Official Reporting Resources
Official scam, fraud, cybercrime, identity theft, postal, investment, and consumer protection reporting links. Use this category to compare suspicious patterns before you click, reply, pay, scan, download, or share private information.
Use official reporting channels.
Save safe evidence, verify through official sources, and avoid recovery-fee promises.
How to use this official reporting resources section
The Official Reporting Resources section is built for people who received something suspicious and need a clear, calm way to check it. Instead of guessing, search the wording, compare the request with known scam patterns, and verify through the official source before taking action.
Official reporting pages help people choose the right agency, platform, or provider after a suspicious message or loss.
The safest path is to use official websites typed manually or linked from trusted government and platform pages.
Avoid third-party recovery promises, unofficial reporting forms that ask for sensitive logins, and anyone charging upfront recovery fees.
Common signs across this category
- Unexpected contact that creates urgency, fear, excitement, embarrassment, or secrecy.
- A request to click, reply, call back, scan a QR code, pay a fee, download a file, or share sensitive information.
- Logos, names, screenshots, or caller ID details that look familiar but do not prove the request is real.
- A path that pulls you away from the official website, official app, verified account, printed bill, or known phone number.
- Pressure to act before you can ask someone else, check your account, or compare the message with official information.

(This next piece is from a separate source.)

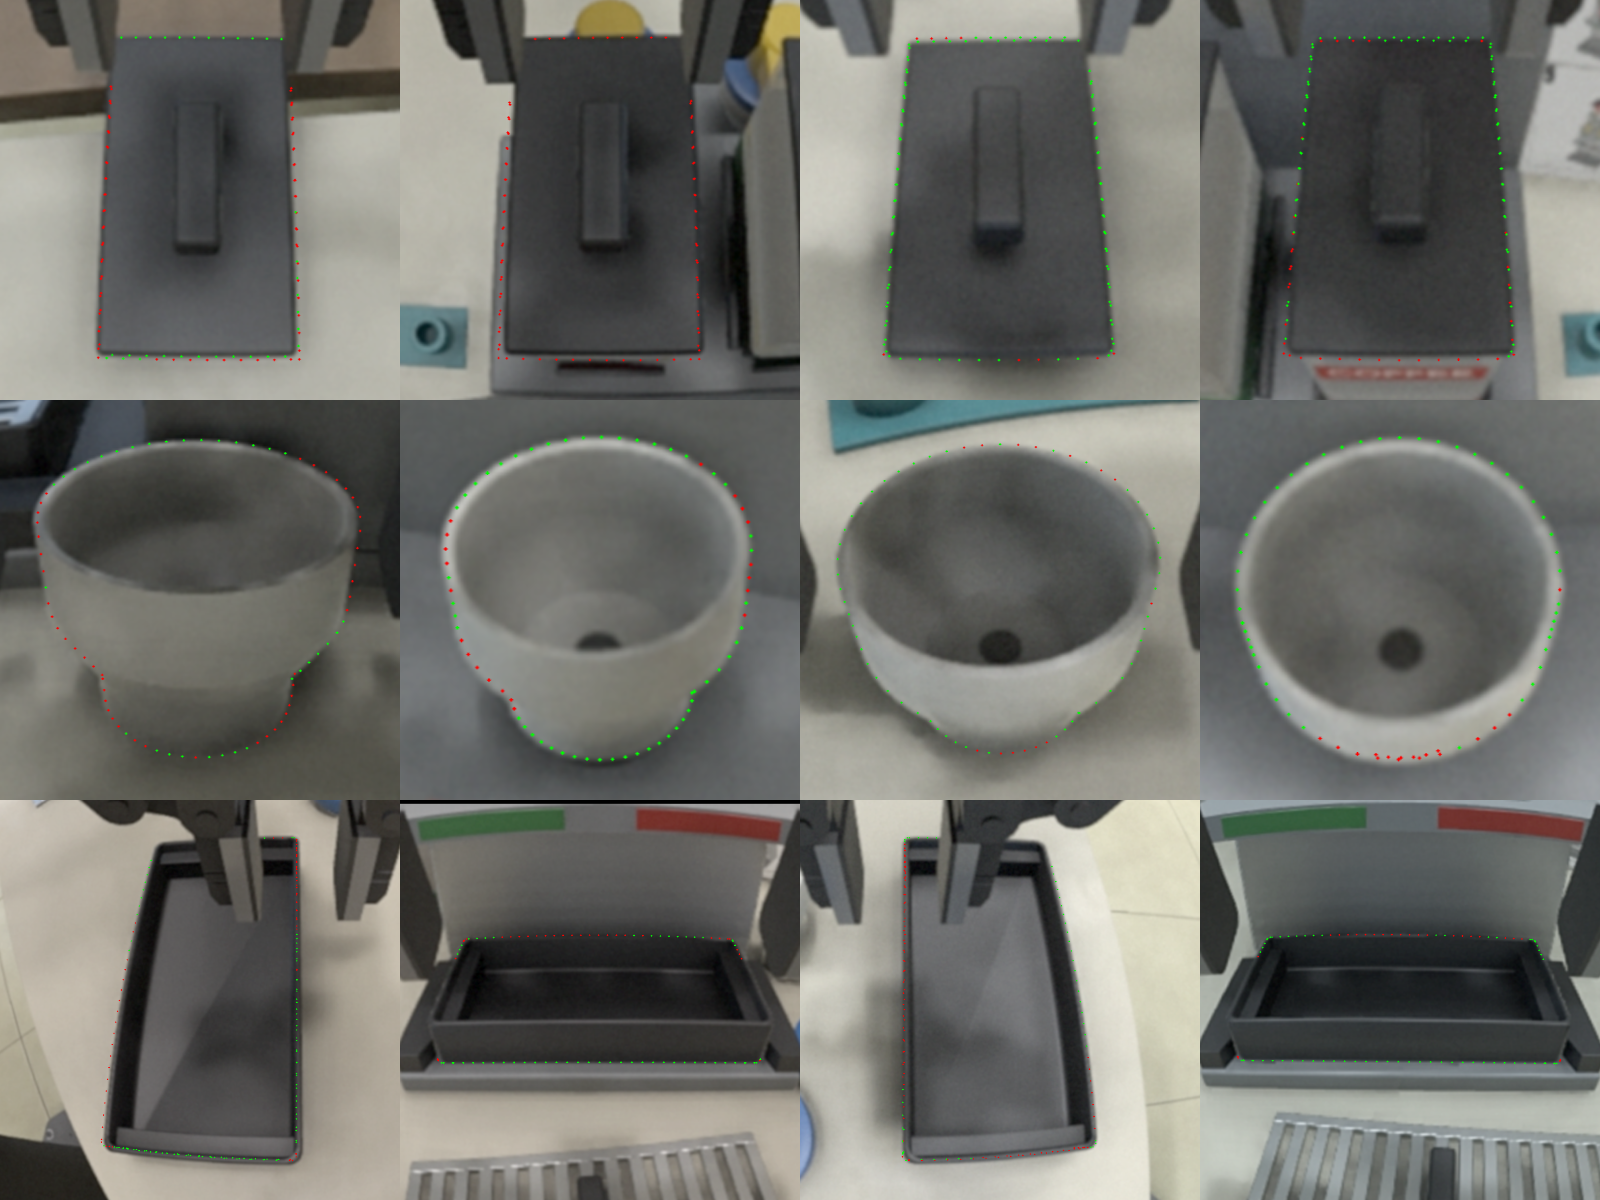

Guides currently in this category
This section currently includes guides such as related scam patterns. Each guide is written to explain the pattern without accusing private people, accounts, or phone numbers.
Official Reporting Resources guides
Every guide includes warning signs, safer verification steps, what to do if you already acted, reporting resources, and related internal links.
More guides are being built
This category is part of the full DontClickYet scam-safety structure. More original guides will be added here as the database expands.
Important note about suspicious patterns
A suspicious pattern does not automatically prove that a specific person, number, profile, or business is fraudulent. DontClickYet focuses on education, pattern recognition, and safer next steps. When in doubt, verify through official websites, official apps, known phone numbers, account dashboards, statements, or trusted professionals.
Extra checks for official reporting resources
This category deserves careful attention because it often involves FTC, IC3, IdentityTheft.gov, postal inspection, investment complaints, platform reports, banks, payment apps, and account security teams. The message may not look sloppy. Many suspicious messages now use clean formatting, realistic logos, familiar names, and believable timing. That is why DontClickYet focuses on the requested action, not just the design.
Common examples in this area include:
- reporting a payment app loss
- reporting identity theft after sharing personal details
- reporting online fraud or cybercrime
Best verification step: Use official websites typed manually or trusted government/platform links, and save evidence without clicking further into suspicious pages.
When reviewing a possible official reporting resources message, separate the claim from the contact method. A real company, platform, bank, agency, employer, marketplace, or app should still let you confirm the issue through its official website, official app, account dashboard, printed statement, verified profile, or known phone number.
DontClickYet uses safer wording on purpose. A guide can say a pattern is commonly associated with scams without accusing a specific private person, profile, email address, or phone number. That keeps the site useful, responsible, and focused on practical safety decisions.
What to keep before reporting
Useful evidence may include screenshots, usernames, profile links, email headers, phone numbers, payment receipts, transaction IDs, wallet addresses, invoice numbers, dates, times, and the platform where the suspicious contact happened. Keep this information only when it is safe.
Do not click further into suspicious links just to collect evidence. Do not keep communicating with a suspicious sender if they are pressuring you, threatening you, or asking for more money. Reporting should support safety, not create more exposure.